Long‑term photometry from DASCH (1894–1989), ASAS, ASAS‑SN, APASS, AAVSO, and four TESS sectors (S12, 38, 39, 65) reveals several key features: (1) a secular dimming of ~0.5 mag over ~8 yr, (2) month‑scale flares of 0.1–0.2 mag, and (3) a coherent 2.041738‑day modulation present in all TESS data and in the post‑eruption AAVSO light curve. The modulation is interpreted as ellipsoidal variability, fixing the orbital period at 2.041738 d.

Spectroscopy during eruption shows a fast He/N nova with broad Balmer, He I, and O I emission; H α has a full width at zero intensity of 10 000–14 600 km s⁻¹ and an FWHM of ≈2600 km s⁻¹, confirming a normal classical nova rather than a peculiar transient. The quiescent spectrum identifies the companion as a weak Be star, spectral type B1 V(n)(e). The “(n)” denotes rapid rotation, while “(e)” indicates emission lines and a circumstellar decretion disk.

Using the observed blackbody radius, the B‑star’s color and luminosity, the authors derive a companion mass of 13.0 +0.2/‑0.5 M☉ and a radius of 6.2 ± 0.2 R☉. The WD mass, inferred from the nova decline rate and ejecta velocity, is 1.25 ± 0.10 M☉. The mass ratio (q ≈ 0.1) is far larger than in any known cataclysmic variable, placing the system in a regime more akin to high‑mass X‑ray binaries (HMXBs).

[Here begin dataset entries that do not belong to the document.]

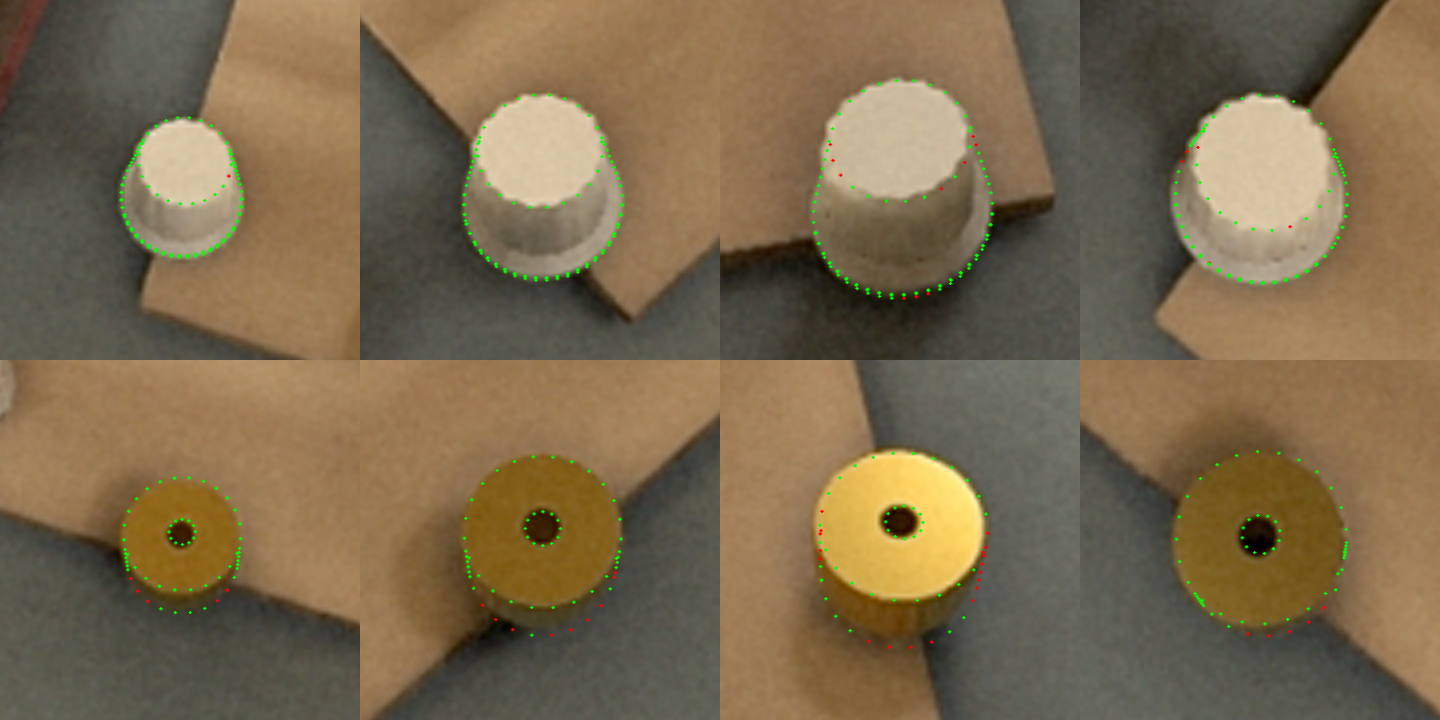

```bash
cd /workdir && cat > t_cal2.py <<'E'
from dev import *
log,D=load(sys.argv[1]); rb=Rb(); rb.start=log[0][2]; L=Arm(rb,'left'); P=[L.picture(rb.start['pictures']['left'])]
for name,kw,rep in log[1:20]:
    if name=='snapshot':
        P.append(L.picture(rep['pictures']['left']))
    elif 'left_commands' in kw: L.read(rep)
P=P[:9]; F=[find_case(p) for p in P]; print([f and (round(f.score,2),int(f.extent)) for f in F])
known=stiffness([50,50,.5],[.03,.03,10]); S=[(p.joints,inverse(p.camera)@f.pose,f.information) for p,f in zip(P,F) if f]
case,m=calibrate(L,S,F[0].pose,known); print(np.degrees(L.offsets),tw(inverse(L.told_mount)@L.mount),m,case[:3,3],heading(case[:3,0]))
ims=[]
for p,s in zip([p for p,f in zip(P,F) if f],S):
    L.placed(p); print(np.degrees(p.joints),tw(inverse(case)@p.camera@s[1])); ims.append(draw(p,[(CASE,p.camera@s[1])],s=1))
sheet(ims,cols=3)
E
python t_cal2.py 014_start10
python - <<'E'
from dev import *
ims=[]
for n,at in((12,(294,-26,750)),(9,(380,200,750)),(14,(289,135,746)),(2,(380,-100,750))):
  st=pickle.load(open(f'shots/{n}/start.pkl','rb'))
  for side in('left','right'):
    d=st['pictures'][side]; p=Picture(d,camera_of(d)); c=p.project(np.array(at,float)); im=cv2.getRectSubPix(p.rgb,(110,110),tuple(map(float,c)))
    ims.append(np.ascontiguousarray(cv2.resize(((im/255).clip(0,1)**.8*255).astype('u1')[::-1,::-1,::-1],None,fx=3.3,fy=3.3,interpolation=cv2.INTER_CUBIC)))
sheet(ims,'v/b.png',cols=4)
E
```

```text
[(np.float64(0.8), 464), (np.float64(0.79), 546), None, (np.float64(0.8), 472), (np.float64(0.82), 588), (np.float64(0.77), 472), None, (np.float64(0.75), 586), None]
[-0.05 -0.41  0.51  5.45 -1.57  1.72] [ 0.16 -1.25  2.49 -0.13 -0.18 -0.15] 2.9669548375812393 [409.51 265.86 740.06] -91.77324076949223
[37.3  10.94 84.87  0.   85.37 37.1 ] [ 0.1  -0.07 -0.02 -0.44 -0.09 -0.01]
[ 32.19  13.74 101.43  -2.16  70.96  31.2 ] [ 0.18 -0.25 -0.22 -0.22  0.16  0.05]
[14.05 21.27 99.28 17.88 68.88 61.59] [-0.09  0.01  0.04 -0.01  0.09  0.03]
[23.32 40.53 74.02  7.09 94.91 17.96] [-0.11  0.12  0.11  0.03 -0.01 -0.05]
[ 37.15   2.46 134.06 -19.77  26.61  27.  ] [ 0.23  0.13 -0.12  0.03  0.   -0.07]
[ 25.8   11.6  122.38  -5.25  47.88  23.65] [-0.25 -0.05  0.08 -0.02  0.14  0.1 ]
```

The central novelty is the proposed accretion geometry: the rapidly rotating Be star sustains a decretion disk that extends to the Roche‑lobe surface. Material from this disk overflows the Roche lobe and feeds the WD’s accretion disk—a “disk‑to‑disk” mass transfer. This differs from the classic CV picture where the donor star’s photosphere directly overflows the Roche lobe. The authors argue that this configuration can sustain the high accretion rate needed for the observed fast nova, while also explaining the modest eruption amplitude (the bright B‑star dominates the system’s light).

Evolutionary considerations suggest the primary star’s initial mass exceeded 7.6 M☉, implying the WD is an ONe (oxygen‑neon) composition rather than a CO white dwarf. Consequently, the system cannot evolve into a Type Ia supernova, despite the massive WD. The paper also references V Sge as an “intermediate‑mass cataclysmic variable” (IMCV) and notes a contemporaneous study (Chamoli et al. 2025) that identifies a similar Be‑WD binary in M31, reinforcing the plausibility of this new class.

Critical appraisal highlights several uncertainties: the mass and radius estimates rely on a simple blackbody model that may not fully account for the Be star’s emission‑line contribution and disk veiling; the lack of radial‑velocity curves prevents a direct dynamical mass measurement; and the geometry of the decretion disk relative to the Roche lobe remains inferred rather than directly observed. High‑resolution spectroscopy, interferometric imaging of the disk, and long‑baseline monitoring of the orbital motion are recommended to confirm the disk‑to‑disk transfer scenario.

In summary, FQ Cir is presented as the first confirmed high‑mass cataclysmic variable, featuring a 13 M☉ Be companion, a 1.25 M☉ ONe white dwarf, a 2.04‑day orbit, and a novel mass‑transfer mode. This discovery bridges the gap between classical cataclysmic variables and high‑mass X‑ray binaries, opening a new avenue for studying binary evolution, mass transfer physics, and nova mechanisms in systems with massive, early‑type donors.